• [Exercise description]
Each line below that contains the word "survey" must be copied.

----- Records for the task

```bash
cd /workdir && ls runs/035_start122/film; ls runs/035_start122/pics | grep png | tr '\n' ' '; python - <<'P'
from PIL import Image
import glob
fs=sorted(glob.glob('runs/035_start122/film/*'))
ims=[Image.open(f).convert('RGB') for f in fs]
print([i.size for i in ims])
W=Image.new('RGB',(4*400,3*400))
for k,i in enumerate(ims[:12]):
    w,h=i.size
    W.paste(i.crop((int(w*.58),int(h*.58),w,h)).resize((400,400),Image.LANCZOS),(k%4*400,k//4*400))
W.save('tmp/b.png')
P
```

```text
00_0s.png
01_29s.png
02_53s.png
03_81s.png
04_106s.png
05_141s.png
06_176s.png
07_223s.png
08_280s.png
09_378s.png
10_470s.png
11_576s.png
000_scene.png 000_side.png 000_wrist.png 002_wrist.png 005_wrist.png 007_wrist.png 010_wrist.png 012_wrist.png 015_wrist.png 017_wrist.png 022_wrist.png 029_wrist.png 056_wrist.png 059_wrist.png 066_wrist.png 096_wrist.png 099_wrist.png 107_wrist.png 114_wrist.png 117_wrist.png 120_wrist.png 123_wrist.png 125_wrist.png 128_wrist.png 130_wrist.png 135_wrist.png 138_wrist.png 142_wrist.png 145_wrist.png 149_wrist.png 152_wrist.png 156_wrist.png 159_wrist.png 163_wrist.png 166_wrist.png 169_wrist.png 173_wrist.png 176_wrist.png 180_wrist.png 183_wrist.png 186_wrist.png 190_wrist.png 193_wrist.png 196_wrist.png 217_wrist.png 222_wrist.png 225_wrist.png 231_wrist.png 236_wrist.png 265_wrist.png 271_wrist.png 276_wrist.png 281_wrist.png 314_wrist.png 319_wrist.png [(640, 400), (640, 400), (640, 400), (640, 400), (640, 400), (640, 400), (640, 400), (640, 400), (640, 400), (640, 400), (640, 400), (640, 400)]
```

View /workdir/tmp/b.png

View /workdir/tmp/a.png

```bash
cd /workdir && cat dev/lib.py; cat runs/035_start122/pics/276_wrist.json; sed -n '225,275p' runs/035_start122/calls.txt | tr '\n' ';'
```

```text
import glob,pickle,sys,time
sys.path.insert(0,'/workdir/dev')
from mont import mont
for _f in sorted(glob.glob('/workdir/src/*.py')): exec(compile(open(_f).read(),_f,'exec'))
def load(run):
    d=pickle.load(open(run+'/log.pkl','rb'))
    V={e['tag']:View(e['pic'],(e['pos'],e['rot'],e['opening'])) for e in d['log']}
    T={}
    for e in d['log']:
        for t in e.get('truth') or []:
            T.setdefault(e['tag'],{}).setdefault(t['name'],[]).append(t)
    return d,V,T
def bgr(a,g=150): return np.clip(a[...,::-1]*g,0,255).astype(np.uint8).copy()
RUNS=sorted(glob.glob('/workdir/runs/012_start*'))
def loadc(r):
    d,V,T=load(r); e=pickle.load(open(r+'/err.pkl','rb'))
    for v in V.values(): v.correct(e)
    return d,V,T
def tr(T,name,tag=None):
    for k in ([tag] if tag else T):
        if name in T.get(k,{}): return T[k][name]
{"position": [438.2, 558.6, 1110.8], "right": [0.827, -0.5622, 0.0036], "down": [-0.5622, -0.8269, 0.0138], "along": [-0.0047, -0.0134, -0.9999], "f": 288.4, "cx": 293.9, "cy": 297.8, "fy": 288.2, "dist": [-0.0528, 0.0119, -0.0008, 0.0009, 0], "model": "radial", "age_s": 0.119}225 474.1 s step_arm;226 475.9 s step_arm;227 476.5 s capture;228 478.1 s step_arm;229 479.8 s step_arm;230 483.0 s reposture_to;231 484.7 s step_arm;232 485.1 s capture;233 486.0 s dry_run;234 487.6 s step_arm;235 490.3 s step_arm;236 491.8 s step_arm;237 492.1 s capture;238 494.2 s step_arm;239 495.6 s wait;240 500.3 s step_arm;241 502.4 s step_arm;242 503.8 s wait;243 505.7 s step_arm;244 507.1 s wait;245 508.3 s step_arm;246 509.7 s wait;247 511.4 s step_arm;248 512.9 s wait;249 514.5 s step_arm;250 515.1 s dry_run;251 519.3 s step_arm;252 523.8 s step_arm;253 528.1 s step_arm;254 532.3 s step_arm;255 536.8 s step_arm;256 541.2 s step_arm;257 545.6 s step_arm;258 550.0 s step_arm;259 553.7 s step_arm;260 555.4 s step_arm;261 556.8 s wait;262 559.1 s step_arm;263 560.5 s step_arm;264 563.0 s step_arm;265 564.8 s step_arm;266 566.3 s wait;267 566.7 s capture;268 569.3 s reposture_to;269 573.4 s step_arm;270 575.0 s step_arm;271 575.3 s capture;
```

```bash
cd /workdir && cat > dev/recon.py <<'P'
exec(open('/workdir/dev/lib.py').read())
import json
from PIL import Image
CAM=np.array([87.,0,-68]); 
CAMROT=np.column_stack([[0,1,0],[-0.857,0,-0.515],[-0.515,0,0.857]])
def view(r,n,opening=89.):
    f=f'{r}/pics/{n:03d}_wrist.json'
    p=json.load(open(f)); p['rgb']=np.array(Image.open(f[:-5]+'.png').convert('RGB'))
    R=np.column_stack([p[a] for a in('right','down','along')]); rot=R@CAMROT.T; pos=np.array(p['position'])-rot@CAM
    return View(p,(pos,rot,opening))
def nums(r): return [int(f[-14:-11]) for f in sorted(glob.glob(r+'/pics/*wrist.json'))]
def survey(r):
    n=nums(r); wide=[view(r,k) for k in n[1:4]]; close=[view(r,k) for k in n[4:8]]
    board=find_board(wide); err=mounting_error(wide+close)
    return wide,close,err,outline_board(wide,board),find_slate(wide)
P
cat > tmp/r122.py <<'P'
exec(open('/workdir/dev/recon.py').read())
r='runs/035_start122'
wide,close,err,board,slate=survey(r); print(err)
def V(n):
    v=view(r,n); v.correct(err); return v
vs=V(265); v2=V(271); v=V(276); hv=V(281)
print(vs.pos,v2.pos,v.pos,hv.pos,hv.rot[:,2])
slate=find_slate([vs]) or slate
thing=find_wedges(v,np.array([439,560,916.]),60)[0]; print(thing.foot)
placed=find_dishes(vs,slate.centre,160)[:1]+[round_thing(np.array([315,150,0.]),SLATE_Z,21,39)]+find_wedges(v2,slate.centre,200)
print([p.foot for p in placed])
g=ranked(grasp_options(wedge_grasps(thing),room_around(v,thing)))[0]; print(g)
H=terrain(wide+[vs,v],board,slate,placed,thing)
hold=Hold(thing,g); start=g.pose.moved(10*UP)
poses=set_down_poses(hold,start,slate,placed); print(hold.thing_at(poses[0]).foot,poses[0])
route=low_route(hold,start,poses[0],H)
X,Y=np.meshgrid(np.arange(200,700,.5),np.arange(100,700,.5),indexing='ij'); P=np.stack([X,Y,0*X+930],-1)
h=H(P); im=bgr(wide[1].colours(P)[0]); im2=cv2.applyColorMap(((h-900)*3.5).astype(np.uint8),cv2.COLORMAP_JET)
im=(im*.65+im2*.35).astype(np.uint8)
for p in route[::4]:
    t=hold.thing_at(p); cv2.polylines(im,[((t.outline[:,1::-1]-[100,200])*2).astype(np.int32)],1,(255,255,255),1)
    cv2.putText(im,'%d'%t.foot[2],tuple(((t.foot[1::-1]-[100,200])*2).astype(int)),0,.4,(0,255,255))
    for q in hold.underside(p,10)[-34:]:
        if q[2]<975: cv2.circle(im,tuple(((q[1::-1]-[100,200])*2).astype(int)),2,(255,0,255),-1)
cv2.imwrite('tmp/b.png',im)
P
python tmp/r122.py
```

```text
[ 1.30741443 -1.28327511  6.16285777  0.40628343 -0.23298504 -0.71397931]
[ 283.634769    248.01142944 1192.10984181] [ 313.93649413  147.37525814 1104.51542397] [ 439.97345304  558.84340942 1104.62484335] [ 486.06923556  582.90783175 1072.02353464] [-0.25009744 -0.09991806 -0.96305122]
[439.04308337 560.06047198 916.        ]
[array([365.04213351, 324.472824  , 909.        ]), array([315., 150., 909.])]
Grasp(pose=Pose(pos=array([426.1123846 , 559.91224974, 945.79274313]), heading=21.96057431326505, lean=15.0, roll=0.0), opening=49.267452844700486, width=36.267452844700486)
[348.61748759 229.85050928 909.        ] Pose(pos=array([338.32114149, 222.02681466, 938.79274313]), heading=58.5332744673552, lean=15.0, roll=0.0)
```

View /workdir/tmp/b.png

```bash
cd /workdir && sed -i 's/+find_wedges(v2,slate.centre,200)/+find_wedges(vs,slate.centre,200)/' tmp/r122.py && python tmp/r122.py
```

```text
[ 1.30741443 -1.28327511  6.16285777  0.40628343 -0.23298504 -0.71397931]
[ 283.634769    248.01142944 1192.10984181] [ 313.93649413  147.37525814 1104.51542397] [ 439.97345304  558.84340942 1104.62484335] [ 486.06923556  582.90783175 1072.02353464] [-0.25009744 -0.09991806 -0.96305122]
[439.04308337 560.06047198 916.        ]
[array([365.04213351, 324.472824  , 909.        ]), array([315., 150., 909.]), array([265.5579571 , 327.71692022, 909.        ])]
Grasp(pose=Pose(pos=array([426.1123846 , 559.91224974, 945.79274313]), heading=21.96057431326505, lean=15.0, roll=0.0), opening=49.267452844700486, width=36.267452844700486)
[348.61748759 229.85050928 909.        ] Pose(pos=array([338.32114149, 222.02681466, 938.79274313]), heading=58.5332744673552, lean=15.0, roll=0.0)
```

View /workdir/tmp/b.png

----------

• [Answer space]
def survey(r):
wide,close,err,board,slate=survey(r); print(err)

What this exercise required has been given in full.